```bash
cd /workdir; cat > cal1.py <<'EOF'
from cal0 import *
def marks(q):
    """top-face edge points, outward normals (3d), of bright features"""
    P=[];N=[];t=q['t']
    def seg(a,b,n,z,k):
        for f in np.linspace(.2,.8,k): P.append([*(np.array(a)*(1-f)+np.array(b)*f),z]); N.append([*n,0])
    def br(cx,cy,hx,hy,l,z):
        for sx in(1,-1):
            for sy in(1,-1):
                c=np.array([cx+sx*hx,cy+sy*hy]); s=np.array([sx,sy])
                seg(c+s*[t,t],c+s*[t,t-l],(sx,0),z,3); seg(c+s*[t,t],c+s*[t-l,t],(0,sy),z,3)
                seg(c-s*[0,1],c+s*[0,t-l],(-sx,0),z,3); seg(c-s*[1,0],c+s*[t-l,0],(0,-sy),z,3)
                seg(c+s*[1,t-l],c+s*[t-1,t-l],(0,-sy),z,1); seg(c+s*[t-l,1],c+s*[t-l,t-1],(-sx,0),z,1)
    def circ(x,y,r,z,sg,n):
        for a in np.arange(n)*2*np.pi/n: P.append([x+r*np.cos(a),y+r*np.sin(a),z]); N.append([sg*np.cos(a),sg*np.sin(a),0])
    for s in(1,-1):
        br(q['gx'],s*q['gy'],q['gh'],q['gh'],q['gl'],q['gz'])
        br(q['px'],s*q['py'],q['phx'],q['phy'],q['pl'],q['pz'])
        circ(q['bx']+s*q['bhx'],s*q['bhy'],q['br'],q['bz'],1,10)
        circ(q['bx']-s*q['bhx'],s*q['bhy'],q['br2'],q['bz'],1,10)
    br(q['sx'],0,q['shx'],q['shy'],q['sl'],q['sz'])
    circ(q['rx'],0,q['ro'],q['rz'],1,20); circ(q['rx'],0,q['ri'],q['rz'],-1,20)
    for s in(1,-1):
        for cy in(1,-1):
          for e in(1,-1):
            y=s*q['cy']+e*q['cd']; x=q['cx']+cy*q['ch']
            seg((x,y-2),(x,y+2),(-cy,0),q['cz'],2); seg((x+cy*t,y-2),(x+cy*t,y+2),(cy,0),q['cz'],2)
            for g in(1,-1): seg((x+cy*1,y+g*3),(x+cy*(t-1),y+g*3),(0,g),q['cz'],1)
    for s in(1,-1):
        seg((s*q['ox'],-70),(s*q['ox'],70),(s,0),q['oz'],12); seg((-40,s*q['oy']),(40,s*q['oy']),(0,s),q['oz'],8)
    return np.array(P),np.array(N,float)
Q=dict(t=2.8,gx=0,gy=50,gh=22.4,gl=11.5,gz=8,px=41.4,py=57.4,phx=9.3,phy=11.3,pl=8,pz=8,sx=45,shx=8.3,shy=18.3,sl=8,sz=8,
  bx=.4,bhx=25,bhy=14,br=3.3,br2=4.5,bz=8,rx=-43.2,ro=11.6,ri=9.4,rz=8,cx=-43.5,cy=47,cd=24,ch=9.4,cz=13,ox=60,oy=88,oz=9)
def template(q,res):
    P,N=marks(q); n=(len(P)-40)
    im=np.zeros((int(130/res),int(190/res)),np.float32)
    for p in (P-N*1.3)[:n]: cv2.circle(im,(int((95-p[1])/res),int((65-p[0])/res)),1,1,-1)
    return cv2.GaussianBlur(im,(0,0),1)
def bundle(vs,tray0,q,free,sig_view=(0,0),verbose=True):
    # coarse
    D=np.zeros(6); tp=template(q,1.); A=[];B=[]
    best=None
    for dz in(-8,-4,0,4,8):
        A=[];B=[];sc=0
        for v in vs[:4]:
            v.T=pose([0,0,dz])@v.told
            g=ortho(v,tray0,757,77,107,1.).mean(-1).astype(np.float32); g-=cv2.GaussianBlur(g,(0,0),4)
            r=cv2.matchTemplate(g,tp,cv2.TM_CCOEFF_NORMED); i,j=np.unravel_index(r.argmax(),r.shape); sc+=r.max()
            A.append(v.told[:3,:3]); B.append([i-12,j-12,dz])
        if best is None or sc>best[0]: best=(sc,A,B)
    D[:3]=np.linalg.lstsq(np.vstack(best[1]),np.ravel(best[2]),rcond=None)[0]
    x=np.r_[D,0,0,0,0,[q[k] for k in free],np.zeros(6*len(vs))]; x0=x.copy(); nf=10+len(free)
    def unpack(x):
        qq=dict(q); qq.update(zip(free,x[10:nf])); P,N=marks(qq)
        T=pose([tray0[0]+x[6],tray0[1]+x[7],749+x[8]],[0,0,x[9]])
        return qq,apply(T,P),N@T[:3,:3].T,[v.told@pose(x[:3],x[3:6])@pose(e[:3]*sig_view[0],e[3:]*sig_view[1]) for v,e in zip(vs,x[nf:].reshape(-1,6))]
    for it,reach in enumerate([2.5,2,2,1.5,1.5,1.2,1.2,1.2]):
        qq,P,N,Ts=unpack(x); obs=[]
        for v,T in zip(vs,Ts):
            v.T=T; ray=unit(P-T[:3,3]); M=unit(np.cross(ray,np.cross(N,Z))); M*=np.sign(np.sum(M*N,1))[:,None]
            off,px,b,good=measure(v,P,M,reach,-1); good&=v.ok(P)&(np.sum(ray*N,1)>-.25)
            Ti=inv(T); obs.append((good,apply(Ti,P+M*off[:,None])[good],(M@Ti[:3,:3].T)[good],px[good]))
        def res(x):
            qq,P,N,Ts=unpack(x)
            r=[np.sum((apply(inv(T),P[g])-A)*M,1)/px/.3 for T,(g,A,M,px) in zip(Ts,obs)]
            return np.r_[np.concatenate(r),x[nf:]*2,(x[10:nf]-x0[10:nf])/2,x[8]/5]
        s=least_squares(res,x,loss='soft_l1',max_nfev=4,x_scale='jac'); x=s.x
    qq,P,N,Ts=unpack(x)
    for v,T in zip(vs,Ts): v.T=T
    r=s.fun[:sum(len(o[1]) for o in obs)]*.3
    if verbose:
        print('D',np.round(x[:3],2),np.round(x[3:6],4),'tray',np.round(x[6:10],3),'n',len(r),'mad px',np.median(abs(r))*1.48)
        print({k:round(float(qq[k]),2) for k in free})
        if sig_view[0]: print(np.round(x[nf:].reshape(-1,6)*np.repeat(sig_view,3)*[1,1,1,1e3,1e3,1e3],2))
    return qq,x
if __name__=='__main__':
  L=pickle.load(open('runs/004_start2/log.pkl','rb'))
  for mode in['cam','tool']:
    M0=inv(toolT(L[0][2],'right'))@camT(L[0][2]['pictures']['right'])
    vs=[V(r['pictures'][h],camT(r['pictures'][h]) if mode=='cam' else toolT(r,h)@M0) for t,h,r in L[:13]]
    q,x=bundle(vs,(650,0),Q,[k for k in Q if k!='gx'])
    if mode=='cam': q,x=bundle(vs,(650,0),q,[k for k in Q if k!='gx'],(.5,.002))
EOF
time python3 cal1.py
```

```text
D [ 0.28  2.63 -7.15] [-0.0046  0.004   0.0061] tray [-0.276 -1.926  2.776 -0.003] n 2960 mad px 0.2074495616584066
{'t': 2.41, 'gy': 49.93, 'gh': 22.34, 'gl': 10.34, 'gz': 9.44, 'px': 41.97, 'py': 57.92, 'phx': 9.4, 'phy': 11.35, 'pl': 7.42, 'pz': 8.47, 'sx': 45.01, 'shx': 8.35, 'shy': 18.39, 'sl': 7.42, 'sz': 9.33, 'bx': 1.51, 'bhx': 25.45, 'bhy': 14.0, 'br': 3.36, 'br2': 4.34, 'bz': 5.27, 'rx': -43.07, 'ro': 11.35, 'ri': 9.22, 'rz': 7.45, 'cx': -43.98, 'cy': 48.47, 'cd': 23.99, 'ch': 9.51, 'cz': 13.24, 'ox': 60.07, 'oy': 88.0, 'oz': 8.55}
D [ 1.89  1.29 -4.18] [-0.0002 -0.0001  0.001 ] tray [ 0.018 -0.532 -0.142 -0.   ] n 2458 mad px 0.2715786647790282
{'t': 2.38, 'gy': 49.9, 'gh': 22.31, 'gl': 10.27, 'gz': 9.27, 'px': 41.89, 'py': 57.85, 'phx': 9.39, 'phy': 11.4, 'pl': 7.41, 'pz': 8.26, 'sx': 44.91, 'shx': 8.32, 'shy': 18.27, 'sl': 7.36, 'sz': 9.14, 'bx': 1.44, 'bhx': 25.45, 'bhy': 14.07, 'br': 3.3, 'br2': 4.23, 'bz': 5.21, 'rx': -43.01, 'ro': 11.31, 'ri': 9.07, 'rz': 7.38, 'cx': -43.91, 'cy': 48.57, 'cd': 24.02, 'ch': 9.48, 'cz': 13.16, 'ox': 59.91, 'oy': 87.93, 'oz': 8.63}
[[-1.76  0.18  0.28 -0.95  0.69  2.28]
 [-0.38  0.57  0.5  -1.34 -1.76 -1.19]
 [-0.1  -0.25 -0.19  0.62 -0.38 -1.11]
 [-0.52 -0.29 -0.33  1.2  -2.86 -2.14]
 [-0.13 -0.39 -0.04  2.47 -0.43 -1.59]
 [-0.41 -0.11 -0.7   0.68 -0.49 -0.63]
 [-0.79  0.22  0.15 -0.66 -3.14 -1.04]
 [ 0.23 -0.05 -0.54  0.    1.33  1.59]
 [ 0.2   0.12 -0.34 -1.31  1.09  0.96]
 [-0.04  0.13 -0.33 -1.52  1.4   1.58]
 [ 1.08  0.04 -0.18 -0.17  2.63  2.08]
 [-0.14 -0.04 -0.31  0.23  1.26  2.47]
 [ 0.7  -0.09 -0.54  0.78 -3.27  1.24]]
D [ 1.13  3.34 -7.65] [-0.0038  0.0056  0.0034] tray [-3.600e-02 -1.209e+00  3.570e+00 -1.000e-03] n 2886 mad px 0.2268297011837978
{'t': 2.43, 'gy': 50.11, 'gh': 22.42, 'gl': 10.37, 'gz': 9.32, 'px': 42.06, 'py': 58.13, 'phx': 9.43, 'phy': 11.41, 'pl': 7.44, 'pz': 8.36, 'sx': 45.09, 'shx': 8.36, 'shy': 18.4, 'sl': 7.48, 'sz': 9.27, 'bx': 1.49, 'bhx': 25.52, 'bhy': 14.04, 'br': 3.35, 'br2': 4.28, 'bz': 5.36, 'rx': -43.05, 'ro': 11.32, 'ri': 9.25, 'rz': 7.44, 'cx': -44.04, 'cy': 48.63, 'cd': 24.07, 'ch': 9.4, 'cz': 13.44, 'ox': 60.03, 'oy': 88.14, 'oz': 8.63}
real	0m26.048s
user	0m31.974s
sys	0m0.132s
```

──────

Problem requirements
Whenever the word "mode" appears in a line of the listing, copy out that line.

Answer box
  for mode in['cam','tool']:
    vs=[V(r['pictures'][h],camT(r['pictures'][h]) if mode=='cam' else toolT(r,h)@M0) for t,h,r in L[:13]]
    if mode=='cam': q,x=bundle(vs,(650,0),q,[k for k in Q if k!='gx'],(.5,.002))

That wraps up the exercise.